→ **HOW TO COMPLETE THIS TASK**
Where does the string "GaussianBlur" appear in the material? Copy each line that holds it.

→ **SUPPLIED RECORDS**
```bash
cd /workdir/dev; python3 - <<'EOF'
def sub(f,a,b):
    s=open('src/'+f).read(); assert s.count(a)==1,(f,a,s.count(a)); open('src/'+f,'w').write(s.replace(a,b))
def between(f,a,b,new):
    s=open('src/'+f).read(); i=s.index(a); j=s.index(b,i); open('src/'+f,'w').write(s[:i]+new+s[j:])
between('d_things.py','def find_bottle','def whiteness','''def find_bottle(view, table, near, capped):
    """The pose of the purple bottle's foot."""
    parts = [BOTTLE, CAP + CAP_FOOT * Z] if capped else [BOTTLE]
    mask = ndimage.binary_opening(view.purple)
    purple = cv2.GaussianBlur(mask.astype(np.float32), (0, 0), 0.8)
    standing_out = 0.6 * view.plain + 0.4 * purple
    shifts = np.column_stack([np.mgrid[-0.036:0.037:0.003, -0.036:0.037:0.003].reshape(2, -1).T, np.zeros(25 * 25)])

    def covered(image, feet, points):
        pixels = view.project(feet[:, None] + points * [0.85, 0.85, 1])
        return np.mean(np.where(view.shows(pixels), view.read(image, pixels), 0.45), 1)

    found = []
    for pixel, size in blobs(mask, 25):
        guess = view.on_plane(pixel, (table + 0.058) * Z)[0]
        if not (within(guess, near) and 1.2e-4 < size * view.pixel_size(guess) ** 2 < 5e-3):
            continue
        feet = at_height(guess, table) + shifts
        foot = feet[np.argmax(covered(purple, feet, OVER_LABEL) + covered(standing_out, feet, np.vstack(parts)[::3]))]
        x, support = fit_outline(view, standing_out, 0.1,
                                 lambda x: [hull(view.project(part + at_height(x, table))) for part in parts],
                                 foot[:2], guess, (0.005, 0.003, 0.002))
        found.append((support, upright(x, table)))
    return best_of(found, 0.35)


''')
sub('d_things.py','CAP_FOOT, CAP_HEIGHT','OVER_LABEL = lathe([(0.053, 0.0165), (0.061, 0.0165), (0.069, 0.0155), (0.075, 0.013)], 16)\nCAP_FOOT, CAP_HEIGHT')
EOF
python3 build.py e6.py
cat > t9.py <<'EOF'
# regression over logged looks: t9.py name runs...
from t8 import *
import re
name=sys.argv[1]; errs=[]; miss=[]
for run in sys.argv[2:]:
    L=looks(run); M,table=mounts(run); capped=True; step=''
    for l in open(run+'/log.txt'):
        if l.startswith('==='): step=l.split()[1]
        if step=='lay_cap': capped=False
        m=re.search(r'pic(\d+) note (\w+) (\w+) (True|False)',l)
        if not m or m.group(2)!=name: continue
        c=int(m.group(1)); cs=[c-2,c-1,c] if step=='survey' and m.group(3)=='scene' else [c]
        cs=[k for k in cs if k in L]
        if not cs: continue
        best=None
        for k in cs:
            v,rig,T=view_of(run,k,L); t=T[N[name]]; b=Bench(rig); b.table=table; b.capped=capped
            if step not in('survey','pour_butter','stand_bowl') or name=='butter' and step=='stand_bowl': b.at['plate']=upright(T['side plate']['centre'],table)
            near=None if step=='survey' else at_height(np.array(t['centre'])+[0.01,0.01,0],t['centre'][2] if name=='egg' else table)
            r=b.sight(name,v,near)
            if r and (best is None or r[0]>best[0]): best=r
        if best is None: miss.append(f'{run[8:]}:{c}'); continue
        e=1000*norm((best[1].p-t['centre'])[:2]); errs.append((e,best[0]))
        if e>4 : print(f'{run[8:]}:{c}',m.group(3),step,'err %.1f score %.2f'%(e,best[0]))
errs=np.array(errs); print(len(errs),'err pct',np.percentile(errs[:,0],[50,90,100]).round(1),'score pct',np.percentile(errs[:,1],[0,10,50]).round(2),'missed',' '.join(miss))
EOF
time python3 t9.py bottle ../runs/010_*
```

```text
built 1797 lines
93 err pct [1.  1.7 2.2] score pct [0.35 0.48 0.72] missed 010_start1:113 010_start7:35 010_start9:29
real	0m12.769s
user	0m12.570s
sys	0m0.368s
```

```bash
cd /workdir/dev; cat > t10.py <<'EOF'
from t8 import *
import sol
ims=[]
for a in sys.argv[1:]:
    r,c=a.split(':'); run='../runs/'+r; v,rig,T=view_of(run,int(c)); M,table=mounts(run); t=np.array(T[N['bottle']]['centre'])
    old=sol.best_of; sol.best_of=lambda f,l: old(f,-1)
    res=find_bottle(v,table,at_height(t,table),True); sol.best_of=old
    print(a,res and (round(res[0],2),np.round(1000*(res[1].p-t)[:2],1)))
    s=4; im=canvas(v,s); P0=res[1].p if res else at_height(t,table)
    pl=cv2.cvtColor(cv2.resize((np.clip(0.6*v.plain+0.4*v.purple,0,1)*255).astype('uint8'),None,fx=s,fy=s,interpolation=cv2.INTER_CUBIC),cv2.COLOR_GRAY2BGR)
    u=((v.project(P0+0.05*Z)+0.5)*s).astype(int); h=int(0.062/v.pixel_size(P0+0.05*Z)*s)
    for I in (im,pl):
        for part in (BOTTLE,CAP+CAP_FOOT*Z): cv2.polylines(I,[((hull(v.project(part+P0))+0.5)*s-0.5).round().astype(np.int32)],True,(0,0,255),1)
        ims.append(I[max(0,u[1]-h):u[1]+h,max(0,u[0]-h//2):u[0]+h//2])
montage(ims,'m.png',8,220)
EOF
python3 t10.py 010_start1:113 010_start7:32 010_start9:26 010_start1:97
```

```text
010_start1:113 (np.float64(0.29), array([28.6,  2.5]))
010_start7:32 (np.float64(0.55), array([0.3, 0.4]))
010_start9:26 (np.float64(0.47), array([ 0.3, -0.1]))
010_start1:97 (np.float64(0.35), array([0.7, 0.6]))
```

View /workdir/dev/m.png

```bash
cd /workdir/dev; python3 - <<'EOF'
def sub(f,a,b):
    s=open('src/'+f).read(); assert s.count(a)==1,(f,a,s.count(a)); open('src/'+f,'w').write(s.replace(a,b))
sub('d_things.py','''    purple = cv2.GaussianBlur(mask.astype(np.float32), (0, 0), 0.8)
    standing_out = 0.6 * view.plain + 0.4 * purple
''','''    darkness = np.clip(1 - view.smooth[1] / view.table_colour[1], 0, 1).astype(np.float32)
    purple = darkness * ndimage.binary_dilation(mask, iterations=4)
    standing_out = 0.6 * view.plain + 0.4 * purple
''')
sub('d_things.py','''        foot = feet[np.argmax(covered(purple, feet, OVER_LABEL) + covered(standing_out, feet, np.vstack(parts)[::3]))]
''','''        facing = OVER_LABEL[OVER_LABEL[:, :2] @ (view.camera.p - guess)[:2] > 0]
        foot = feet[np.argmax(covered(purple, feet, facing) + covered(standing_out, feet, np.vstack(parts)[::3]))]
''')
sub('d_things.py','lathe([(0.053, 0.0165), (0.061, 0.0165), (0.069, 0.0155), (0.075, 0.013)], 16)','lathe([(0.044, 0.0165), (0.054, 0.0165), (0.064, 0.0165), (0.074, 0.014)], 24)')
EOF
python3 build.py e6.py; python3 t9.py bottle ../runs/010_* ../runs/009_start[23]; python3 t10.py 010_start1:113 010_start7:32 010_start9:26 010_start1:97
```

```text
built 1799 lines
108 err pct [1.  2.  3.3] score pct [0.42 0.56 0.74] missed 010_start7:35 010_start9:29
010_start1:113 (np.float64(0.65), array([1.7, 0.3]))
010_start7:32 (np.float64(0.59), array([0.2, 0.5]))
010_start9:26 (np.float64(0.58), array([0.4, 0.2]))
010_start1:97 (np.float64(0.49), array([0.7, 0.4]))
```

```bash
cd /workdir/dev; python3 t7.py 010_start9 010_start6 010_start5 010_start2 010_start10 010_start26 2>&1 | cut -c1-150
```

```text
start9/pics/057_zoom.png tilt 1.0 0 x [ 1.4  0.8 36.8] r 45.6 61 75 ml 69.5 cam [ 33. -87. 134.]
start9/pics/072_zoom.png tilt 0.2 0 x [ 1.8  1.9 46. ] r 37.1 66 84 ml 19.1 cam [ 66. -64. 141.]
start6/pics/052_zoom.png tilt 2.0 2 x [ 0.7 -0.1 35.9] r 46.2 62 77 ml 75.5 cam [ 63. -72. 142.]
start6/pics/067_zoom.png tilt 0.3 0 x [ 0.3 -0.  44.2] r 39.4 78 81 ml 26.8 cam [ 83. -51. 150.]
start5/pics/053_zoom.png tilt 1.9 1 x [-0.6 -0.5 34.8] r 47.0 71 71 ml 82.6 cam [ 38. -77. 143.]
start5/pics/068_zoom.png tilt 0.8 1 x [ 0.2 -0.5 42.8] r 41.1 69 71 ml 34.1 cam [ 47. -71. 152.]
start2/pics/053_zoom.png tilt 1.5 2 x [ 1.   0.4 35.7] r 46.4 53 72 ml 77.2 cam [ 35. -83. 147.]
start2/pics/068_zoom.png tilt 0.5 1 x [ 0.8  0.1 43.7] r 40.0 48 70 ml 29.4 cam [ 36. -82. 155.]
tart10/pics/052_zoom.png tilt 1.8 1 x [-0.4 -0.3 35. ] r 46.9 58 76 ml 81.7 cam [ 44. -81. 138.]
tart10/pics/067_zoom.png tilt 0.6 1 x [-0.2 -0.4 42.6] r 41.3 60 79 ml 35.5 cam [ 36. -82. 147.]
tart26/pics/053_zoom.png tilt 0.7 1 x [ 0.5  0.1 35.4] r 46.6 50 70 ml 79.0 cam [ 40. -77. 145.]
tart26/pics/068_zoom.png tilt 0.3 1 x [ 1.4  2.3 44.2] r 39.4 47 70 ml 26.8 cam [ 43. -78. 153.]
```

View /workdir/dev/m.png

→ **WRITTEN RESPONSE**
    purple = cv2.GaussianBlur(mask.astype(np.float32), (0, 0), 0.8)
sub('d_things.py','''    purple = cv2.GaussianBlur(mask.astype(np.float32), (0, 0), 0.8)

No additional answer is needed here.